Crime rises when light and security systems fail. Cable theft, vandalism of substations and opportunistic burglaries become commonplace during outages, further degrading infrastructure and increasing safety risks. Private security firms proliferate in affluent areas, while poorer neighborhoods endure a combination of electricity shortages, joblessness and social dislocation that feed criminality and social despair.
Policy fault lines: coal, transition and politics
Eskom’s crisis is technical and criminal but at root it is political. The ANC’s historical links to mining and the coal value chain complicate a rapid shift away from coal. Coal businesses have been central to the rise of a black-owned business class, and thousands of jobs and local economies depend on mines, truckers and related industries. This creates powerful resistance to an uncompromising transition, even as renewables become cheaper and faster to deploy.

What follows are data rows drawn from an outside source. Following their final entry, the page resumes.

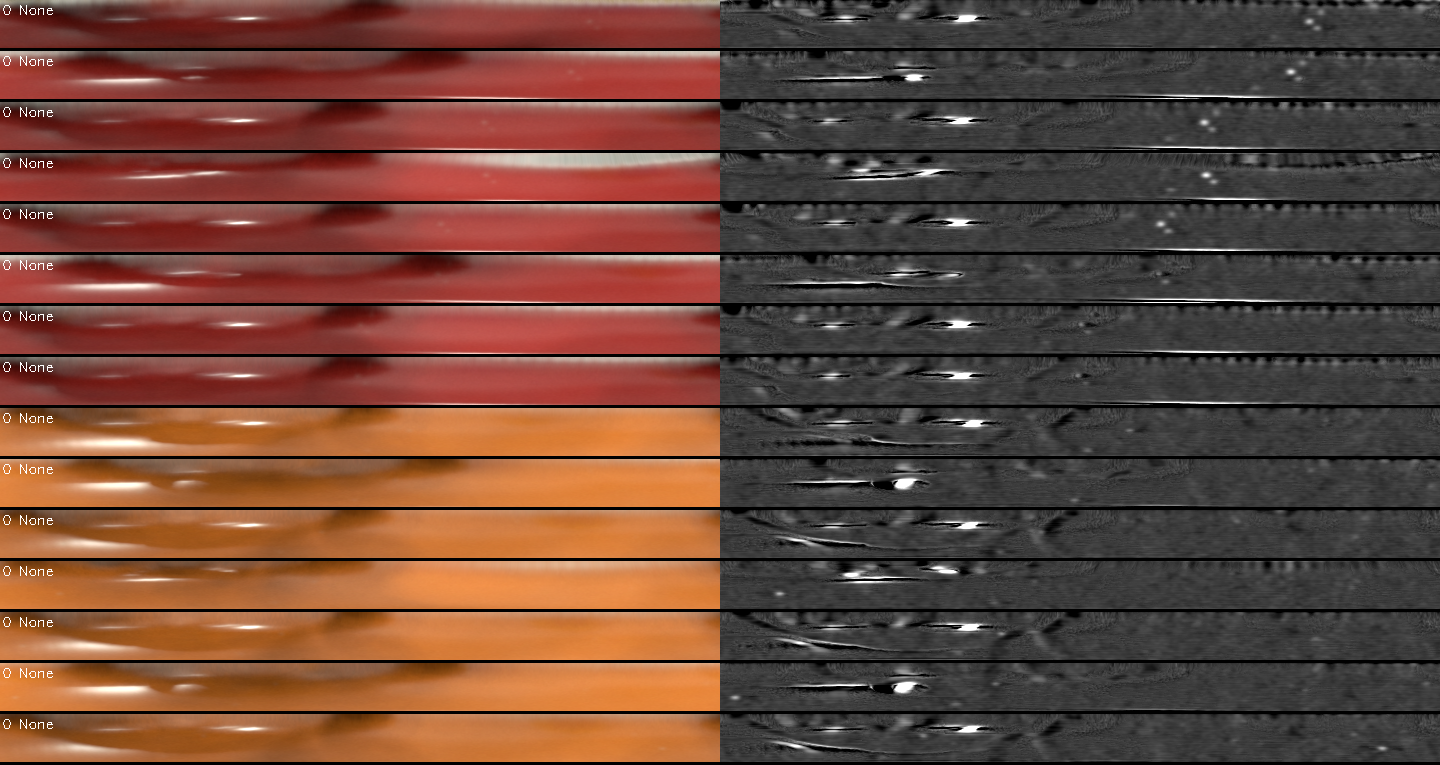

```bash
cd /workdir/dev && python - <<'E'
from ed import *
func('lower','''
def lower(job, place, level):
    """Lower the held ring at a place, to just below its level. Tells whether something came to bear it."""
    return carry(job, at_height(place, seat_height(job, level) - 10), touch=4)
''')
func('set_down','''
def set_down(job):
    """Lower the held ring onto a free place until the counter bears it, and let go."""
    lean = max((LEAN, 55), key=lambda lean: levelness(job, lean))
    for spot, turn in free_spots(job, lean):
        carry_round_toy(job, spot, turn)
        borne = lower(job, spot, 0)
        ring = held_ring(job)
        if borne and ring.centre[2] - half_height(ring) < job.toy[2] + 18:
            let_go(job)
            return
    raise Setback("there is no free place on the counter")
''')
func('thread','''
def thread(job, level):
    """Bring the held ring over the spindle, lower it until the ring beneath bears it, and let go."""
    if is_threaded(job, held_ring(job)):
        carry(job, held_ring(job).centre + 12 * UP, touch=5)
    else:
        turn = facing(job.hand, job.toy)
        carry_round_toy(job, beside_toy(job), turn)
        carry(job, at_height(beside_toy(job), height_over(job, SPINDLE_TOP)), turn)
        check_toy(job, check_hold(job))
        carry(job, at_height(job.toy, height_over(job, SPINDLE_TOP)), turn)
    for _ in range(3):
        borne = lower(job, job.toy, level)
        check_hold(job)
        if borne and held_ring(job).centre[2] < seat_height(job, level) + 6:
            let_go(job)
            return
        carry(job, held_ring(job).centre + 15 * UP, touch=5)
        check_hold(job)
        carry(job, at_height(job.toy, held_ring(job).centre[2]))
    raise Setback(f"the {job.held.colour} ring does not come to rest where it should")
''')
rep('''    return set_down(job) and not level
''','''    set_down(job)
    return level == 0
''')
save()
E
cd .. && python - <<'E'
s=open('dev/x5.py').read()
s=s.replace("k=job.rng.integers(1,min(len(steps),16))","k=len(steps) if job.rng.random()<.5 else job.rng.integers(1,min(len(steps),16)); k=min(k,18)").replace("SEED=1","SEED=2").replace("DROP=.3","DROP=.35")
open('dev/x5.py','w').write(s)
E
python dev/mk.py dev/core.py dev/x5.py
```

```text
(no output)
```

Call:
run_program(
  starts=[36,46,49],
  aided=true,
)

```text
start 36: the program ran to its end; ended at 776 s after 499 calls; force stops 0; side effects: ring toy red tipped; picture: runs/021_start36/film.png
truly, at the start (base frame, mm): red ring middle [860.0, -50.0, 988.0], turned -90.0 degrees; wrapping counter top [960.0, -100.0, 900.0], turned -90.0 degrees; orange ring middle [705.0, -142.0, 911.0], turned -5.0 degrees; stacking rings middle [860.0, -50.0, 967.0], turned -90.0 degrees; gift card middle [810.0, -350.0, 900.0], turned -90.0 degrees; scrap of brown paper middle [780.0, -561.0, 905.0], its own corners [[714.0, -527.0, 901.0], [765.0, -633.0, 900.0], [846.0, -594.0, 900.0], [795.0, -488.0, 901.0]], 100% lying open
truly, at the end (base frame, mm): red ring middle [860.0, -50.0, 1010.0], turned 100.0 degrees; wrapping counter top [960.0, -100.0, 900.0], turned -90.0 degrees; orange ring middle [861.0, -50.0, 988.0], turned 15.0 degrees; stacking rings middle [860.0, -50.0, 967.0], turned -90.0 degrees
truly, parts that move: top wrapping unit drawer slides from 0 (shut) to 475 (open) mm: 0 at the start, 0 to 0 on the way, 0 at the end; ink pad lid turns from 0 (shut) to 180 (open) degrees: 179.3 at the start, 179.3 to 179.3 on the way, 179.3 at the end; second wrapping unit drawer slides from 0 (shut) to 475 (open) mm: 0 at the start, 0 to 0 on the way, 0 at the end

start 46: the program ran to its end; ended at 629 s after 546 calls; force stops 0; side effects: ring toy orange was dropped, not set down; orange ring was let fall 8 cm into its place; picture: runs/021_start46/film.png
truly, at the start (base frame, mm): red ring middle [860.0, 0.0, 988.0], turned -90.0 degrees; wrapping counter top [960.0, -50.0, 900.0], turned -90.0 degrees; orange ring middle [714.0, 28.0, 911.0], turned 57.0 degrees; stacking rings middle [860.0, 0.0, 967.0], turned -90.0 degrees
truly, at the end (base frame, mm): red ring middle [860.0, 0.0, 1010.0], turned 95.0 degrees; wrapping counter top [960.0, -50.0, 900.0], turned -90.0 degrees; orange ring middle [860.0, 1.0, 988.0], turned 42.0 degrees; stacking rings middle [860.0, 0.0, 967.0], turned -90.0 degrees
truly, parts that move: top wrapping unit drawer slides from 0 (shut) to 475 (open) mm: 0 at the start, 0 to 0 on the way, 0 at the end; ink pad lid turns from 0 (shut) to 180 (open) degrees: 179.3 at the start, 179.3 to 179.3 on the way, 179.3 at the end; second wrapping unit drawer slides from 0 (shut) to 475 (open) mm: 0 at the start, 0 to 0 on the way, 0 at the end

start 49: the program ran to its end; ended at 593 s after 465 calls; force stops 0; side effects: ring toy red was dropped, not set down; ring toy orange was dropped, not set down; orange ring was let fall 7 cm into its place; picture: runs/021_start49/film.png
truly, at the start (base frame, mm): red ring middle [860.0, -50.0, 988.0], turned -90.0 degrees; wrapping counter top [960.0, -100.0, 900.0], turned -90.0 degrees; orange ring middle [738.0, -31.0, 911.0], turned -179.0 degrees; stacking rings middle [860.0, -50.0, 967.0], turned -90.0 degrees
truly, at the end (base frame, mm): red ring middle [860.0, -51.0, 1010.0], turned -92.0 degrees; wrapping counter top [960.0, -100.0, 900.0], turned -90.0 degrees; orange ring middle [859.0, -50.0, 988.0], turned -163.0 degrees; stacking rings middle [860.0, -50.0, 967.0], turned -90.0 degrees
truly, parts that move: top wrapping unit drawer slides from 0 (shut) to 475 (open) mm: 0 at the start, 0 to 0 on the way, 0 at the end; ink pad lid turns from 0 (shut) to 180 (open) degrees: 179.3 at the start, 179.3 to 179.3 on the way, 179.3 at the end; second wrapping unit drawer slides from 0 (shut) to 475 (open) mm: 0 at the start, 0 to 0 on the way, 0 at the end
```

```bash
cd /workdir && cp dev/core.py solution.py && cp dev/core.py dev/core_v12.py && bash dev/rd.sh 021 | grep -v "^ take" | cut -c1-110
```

Under President Ramaphosa, policy has shifted: Eskom is being unbundled into separate generation and transmission entities, the cap on embedded private generation was removed and regulatory barriers to private renewable projects have been lowered. These reforms have catalysed a boom in private renewable investment and rooftop solar, offering a path out of load shedding. But the transition brings trade-offs: loss of revenue for Eskom could accelerate its “death spiral,” threatening municipal income and the coal-sector livelihoods many politicians rely on. The state also faces a financing gap: an estimated US$20–25 billion is needed to expand and reinforce transmission lines over the next decade to move renewable power from remote sites to demand centres.
Repairing institutions and restoring confidence
Effective recovery demands three things:
- restoring competence and maintenance in Eskom’s generation fleet;
- rebuilding law enforcement and prosecutorial capacity to pursue corruption; and
- unlocking investment in transmission and clean generation at scale.
Some progress is visible: reforms have spurred private projects, and debt relief measures have stabilised Eskom’s balance sheet to some extent. Yet timelines are tight. Experts warn that if load shedding cannot be ended within two years, extending the life of coal plants merely prolongs environmental damage and may still fail to close the capacity gap.
Social justice in the transition must be managed. A credible “just transition” requires planning for coal-dependent communities and retraining workforces into growing green sectors — solar, wind, batteries and electric vehicles. International finance and technology partnerships could ease the fiscal burden of decommissioning coal and fast-tracking renewables, but political will and institutional capacity are essential.
Is there a light in the dark?
There are reasons for cautious optimism: technological improvements and regulatory reforms can deliver new capacity faster than new coal plants ever could. Private investment is already flowing, and decentralised rooftop systems are reshaping consumption patterns. But the speed and inclusiveness of the transition will determine whether South Africa escapes protracted decline or enters a prolonged period of economic and political instability. For many citizens, the measure of success is simple and immediate: are their lights on? For a nation that once electrified a continent, restoring reliable power is central to economic recovery, social cohesion and political legitimacy.